Ha, ha, ha … It look already talking.
It’s today Eve Christmas.
They all sing O Tannenbaum. The rats lug in a decorated Christmas tree and place six beautifully wrapped boxes underneath.
The poodle barks.
Oh father us all brought Christmas presents. (Reading a gift tag.) A Dita present for grandma …
Father Chri than.
(reading gift tag) An Erika present for mum …
Than Fath.
An Arno present for.
Than Fath Chri.
A pre fo Hannah.
Oh, oh, than Fath Chri.
A pre fo Baldur … Than Fath Chri. And a pre fo Pa.
The poodle barks. Frantic opening of boxes. They all find an apple inside. Everybody shouts: “Thank you, Father Christmas!”
All members of the perfect family come up to the footlights to eat their apples. Behind them, the rats demolish the boxes, the wrapping paper, the ribbons and gift tags.
As soon as they’ve finished with their apples, the family members throw the cores right behind them. These are caught mid-air by the rats.
The rats make the cores disappear in an instant, and move on to demolishing the Christmas tree.

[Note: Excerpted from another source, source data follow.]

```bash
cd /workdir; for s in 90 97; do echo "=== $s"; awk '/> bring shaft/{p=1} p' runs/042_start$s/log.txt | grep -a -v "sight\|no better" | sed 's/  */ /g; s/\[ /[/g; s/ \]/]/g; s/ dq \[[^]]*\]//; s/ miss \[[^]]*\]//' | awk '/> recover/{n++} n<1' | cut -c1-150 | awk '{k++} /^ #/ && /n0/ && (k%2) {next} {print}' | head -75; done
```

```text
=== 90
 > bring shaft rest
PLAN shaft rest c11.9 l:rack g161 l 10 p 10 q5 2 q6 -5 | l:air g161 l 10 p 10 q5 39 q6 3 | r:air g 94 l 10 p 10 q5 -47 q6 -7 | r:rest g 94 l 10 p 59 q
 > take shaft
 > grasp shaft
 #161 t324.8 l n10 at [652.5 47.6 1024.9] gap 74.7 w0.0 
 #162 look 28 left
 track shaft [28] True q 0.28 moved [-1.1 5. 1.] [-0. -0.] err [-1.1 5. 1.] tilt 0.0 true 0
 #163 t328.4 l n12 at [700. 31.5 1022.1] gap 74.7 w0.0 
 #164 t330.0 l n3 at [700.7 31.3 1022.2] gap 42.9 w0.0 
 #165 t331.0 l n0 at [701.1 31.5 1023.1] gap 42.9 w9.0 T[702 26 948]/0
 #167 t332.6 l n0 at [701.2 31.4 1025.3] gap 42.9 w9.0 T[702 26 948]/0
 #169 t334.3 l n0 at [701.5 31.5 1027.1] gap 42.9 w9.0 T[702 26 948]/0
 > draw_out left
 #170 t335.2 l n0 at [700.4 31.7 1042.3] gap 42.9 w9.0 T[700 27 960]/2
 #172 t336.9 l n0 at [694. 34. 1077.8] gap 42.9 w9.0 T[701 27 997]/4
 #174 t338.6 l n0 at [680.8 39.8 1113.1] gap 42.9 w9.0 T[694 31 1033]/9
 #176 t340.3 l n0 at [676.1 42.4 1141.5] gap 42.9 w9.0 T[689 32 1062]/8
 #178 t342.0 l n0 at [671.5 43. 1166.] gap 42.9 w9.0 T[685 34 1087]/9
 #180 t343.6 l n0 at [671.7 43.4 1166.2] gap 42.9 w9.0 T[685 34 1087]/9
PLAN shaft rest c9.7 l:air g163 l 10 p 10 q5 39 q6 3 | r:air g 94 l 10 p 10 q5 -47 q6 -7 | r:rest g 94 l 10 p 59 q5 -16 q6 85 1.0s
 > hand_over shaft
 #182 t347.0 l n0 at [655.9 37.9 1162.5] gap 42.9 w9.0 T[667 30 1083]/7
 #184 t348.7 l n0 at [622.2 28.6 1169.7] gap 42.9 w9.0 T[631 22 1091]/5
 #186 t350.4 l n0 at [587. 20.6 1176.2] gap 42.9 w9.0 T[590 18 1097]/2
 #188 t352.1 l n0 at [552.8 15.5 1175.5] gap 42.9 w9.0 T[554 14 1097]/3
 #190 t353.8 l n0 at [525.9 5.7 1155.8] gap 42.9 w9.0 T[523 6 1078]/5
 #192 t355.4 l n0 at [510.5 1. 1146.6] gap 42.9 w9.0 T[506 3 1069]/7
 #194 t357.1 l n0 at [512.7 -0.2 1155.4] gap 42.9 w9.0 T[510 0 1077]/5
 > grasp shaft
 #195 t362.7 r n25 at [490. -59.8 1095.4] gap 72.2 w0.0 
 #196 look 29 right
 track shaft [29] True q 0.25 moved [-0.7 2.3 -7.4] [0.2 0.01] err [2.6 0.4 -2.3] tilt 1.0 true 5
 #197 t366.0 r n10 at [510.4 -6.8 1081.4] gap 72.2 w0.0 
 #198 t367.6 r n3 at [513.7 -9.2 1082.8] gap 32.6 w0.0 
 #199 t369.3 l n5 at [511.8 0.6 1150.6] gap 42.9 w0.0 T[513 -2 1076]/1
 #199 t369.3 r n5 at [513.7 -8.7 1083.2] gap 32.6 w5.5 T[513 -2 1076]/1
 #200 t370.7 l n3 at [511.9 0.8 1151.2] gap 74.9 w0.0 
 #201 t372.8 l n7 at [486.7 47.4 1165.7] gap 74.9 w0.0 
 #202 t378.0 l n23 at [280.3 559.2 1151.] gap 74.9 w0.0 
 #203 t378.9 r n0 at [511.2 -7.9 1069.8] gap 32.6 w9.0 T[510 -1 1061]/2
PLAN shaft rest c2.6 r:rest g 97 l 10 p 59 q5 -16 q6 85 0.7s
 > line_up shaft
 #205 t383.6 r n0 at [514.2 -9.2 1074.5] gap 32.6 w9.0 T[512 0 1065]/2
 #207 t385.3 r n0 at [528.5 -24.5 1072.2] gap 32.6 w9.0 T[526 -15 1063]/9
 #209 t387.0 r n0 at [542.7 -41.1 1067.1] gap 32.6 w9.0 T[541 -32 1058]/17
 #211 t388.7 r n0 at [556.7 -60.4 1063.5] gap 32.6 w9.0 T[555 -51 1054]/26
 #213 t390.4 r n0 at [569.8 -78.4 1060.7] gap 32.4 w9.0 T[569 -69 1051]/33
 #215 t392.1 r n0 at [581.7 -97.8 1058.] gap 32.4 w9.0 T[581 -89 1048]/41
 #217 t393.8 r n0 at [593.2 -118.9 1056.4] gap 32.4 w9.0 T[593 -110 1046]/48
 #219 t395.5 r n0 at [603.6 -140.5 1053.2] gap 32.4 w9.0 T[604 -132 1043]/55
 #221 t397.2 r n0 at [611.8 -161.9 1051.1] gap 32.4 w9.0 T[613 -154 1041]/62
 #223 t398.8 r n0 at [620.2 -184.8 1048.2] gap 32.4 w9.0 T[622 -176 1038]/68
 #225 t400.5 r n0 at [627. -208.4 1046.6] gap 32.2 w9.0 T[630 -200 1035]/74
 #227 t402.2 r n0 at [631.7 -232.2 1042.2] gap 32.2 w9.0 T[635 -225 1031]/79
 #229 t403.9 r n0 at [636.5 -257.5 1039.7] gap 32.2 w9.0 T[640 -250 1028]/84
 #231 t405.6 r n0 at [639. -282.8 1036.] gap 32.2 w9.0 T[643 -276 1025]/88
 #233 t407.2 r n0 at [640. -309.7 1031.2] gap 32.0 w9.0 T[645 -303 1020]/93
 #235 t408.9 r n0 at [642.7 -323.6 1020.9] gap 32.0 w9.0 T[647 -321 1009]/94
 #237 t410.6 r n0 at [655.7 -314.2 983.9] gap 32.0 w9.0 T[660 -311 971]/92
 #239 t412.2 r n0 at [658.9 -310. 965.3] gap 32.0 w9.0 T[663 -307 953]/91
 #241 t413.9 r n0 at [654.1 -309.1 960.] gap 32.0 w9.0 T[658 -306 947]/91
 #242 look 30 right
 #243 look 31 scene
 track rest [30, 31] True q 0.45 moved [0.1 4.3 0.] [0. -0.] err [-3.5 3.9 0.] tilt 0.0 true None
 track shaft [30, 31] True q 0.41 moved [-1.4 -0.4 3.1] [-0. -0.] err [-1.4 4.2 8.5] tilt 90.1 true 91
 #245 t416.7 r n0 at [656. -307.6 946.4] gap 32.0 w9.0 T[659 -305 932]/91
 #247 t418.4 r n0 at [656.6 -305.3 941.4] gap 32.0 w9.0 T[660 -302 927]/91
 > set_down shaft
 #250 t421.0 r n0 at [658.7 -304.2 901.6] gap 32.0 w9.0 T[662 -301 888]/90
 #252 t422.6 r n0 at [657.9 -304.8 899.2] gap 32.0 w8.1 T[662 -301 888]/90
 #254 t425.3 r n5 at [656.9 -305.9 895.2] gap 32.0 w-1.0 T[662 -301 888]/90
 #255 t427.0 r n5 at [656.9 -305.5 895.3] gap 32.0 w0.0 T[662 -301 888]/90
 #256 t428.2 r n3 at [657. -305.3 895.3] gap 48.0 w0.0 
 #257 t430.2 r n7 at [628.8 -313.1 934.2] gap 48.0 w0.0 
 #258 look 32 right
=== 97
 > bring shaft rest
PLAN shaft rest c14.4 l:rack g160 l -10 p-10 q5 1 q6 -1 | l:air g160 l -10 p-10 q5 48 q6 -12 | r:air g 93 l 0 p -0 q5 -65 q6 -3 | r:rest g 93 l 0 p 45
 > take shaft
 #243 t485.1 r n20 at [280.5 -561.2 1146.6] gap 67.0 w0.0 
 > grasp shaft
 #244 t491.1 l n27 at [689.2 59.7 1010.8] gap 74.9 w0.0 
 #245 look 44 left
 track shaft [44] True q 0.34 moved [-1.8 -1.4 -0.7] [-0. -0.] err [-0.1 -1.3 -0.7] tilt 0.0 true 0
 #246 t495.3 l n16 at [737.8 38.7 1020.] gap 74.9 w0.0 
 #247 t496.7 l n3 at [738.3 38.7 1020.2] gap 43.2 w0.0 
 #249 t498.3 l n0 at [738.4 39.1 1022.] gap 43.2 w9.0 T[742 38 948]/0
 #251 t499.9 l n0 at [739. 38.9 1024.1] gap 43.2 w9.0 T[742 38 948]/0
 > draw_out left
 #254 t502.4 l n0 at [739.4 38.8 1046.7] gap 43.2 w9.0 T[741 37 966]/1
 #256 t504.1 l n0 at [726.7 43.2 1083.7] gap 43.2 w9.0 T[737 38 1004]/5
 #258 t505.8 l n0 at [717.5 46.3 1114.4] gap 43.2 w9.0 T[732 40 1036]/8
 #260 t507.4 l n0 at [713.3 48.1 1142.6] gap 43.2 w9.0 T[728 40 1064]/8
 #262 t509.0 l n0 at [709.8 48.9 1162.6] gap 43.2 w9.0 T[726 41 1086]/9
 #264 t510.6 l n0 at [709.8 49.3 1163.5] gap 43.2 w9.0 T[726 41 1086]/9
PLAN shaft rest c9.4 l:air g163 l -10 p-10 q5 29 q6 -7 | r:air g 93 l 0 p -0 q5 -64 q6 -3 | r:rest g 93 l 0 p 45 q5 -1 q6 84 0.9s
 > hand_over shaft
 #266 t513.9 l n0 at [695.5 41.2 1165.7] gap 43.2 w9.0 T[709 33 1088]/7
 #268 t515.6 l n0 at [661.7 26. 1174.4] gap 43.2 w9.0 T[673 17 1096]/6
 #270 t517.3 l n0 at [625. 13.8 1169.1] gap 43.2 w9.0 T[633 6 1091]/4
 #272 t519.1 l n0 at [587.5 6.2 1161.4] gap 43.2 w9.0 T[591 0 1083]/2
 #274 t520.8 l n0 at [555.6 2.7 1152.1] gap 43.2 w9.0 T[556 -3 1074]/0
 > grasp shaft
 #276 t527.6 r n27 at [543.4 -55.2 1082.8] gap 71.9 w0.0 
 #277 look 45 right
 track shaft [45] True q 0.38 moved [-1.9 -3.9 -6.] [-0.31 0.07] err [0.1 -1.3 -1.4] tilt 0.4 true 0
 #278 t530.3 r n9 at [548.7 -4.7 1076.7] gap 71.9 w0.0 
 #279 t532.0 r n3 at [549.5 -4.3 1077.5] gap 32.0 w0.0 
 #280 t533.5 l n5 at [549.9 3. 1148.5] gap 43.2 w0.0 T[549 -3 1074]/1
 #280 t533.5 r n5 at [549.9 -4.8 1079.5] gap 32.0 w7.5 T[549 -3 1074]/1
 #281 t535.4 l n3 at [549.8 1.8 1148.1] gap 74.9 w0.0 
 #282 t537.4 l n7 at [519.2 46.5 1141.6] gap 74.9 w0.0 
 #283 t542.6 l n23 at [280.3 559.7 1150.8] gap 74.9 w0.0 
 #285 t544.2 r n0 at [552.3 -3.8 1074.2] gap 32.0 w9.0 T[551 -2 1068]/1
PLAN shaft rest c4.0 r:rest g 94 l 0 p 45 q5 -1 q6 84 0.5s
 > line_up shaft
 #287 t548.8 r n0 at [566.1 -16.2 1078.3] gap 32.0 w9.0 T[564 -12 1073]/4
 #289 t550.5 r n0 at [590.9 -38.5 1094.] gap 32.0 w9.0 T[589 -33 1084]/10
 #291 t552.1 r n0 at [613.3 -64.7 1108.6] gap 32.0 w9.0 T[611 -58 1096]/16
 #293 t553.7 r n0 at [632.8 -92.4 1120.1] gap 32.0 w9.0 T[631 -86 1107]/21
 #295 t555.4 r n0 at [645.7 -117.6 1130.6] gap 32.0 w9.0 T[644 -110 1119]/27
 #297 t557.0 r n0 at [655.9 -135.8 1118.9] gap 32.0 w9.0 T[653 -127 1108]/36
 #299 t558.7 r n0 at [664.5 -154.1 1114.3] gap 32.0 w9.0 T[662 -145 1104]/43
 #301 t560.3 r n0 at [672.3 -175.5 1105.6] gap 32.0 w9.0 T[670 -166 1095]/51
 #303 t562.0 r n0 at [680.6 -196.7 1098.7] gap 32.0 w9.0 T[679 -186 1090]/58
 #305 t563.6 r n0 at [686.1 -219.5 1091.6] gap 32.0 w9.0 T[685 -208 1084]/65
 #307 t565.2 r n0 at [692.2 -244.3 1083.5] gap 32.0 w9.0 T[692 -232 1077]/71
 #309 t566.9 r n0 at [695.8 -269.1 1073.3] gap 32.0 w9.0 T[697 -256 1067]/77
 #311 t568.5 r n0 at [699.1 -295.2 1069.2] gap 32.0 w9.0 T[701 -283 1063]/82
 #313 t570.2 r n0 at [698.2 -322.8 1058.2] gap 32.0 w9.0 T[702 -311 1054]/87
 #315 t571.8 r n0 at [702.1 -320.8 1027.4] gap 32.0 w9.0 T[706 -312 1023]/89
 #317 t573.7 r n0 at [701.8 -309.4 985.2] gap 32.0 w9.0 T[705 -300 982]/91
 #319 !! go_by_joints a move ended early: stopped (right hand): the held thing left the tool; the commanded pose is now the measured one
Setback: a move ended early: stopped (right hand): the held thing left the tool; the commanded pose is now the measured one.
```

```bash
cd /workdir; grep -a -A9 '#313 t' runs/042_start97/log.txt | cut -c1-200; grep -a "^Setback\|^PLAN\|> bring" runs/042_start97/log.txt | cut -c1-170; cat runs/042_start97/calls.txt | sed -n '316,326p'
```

Translated from the Romanian by
The Man Who Had All His Malice Removed is a play in 31 scenes, first published in Romanian as Omul din care a fost extras răul, by Cartea Românească in 2014. It tells the story of a world run by giant rats who decide to rid the human race from the burden of language. Journalists become first in line for this thought experiment, designed to reduce people’s vocabulary and encourage more “positive” thinking.